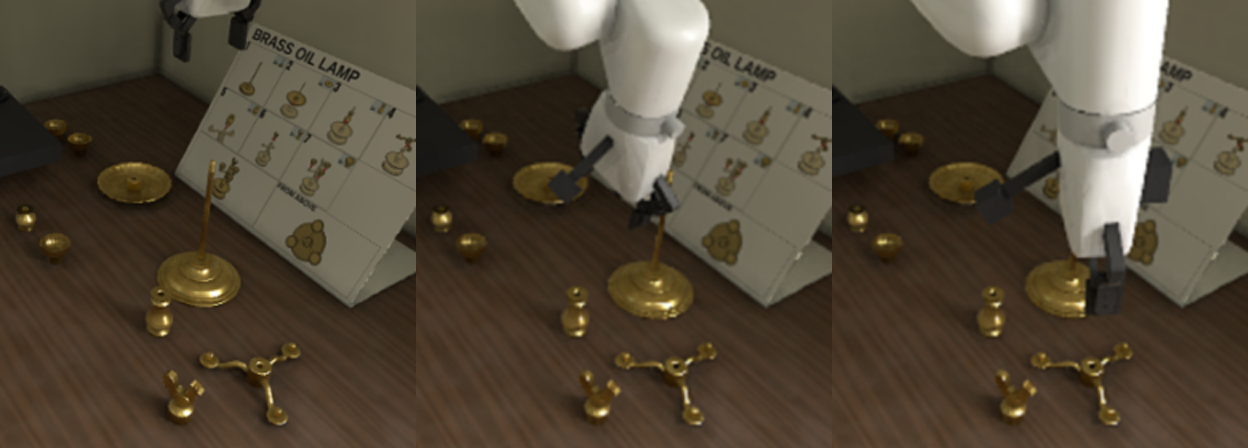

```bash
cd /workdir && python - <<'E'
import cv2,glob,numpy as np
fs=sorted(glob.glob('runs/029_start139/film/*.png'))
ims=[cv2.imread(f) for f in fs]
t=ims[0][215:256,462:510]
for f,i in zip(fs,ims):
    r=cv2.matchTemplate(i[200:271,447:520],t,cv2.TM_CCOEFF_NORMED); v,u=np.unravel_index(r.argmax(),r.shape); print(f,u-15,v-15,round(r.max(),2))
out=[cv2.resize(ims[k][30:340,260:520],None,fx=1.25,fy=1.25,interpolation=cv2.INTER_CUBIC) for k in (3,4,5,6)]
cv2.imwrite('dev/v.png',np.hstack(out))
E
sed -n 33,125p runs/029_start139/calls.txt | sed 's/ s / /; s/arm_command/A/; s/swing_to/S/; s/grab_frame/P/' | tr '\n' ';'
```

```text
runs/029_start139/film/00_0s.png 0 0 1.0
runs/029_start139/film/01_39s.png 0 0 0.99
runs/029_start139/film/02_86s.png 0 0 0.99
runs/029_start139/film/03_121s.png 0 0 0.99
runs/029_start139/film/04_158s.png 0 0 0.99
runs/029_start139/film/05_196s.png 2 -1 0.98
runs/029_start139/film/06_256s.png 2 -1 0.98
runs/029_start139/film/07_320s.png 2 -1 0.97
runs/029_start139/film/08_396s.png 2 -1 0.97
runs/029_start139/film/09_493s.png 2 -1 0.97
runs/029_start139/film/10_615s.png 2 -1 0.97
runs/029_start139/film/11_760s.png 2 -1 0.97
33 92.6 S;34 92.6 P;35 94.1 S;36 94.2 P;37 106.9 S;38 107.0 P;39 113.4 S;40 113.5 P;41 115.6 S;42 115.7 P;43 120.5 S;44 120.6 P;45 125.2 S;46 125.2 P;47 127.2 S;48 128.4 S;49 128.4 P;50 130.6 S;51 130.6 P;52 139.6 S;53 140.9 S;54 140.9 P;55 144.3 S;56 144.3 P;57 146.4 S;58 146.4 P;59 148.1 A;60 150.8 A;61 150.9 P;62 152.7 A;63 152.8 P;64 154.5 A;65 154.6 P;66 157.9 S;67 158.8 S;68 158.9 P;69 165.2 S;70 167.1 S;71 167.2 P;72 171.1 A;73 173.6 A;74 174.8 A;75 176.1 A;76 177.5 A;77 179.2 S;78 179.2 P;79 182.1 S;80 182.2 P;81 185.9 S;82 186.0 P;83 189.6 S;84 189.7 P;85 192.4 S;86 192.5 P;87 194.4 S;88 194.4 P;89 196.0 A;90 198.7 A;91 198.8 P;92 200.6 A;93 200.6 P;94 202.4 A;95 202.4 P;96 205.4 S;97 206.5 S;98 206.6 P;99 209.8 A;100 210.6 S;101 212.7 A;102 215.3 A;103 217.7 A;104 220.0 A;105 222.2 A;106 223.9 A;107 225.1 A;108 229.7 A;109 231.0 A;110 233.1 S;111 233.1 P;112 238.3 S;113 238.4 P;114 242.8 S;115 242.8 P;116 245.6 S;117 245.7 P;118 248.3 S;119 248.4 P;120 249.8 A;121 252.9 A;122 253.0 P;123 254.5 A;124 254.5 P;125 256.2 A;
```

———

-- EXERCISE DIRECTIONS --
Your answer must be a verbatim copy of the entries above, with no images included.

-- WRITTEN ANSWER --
```bash
cd /workdir && python - <<'E'
import cv2,glob,numpy as np
fs=sorted(glob.glob('runs/029_start139/film/*.png'))
ims=[cv2.imread(f) for f in fs]
t=ims[0][215:256,462:510]
for f,i in zip(fs,ims):
    r=cv2.matchTemplate(i[200:271,447:520],t,cv2.TM_CCOEFF_NORMED); v,u=np.unravel_index(r.argmax(),r.shape); print(f,u-15,v-15,round(r.max(),2))
out=[cv2.resize(ims[k][30:340,260:520],None,fx=1.25,fy=1.25,interpolation=cv2.INTER_CUBIC) for k in (3,4,5,6)]
cv2.imwrite('dev/v.png',np.hstack(out))
E
sed -n 33,125p runs/029_start139/calls.txt | sed 's/ s / /; s/arm_command/A/; s/swing_to/S/; s/grab_frame/P/' | tr '\n' ';'
```

```text
runs/029_start139/film/00_0s.png 0 0 1.0
runs/029_start139/film/01_39s.png 0 0 0.99
runs/029_start139/film/02_86s.png 0 0 0.99
runs/029_start139/film/03_121s.png 0 0 0.99
runs/029_start139/film/04_158s.png 0 0 0.99
runs/029_start139/film/05_196s.png 2 -1 0.98
runs/029_start139/film/06_256s.png 2 -1 0.98
runs/029_start139/film/07_320s.png 2 -1 0.97
runs/029_start139/film/08_396s.png 2 -1 0.97
runs/029_start139/film/09_493s.png 2 -1 0.97
runs/029_start139/film/10_615s.png 2 -1 0.97
runs/029_start139/film/11_760s.png 2 -1 0.97
33 92.6 S;34 92.6 P;35 94.1 S;36 94.2 P;37 106.9 S;38 107.0 P;39 113.4 S;40 113.5 P;41 115.6 S;42 115.7 P;43 120.5 S;44 120.6 P;45 125.2 S;46 125.2 P;47 127.2 S;48 128.4 S;49 128.4 P;50 130.6 S;51 130.6 P;52 139.6 S;53 140.9 S;54 140.9 P;55 144.3 S;56 144.3 P;57 146.4 S;58 146.4 P;59 148.1 A;60 150.8 A;61 150.9 P;62 152.7 A;63 152.8 P;64 154.5 A;65 154.6 P;66 157.9 S;67 158.8 S;68 158.9 P;69 165.2 S;70 167.1 S;71 167.2 P;72 171.1 A;73 173.6 A;74 174.8 A;75 176.1 A;76 177.5 A;77 179.2 S;78 179.2 P;79 182.1 S;80 182.2 P;81 185.9 S;82 186.0 P;83 189.6 S;84 189.7 P;85 192.4 S;86 192.5 P;87 194.4 S;88 194.4 P;89 196.0 A;90 198.7 A;91 198.8 P;92 200.6 A;93 200.6 P;94 202.4 A;95 202.4 P;96 205.4 S;97 206.5 S;98 206.6 P;99 209.8 A;100 210.6 S;101 212.7 A;102 215.3 A;103 217.7 A;104 220.0 A;105 222.2 A;106 223.9 A;107 225.1 A;108 229.7 A;109 231.0 A;110 233.1 S;111 233.1 P;112 238.3 S;113 238.4 P;114 242.8 S;115 242.8 P;116 245.6 S;117 245.7 P;118 248.3 S;119 248.4 P;120 249.8 A;121 252.9 A;122 253.0 P;123 254.5 A;124 254.5 P;125 256.2 A;
```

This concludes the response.